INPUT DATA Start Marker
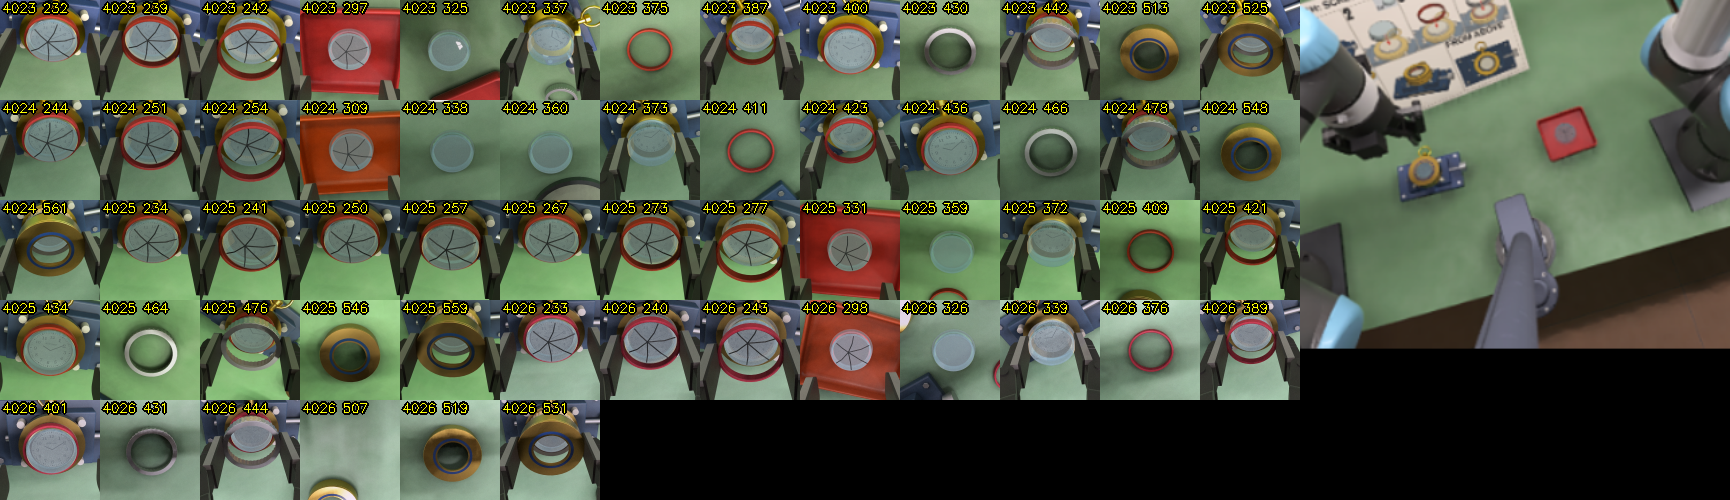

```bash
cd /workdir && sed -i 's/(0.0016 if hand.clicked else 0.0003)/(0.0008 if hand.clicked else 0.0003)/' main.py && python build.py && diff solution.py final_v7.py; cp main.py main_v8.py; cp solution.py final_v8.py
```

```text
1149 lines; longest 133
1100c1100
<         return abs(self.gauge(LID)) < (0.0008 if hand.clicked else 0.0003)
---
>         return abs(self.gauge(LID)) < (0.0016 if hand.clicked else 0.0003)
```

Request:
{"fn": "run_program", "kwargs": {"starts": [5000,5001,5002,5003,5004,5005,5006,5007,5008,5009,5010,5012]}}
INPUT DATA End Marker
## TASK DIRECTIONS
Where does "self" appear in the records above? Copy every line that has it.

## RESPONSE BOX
<         return abs(self.gauge(LID)) < (0.0008 if hand.clicked else 0.0003)
>         return abs(self.gauge(LID)) < (0.0016 if hand.clicked else 0.0003)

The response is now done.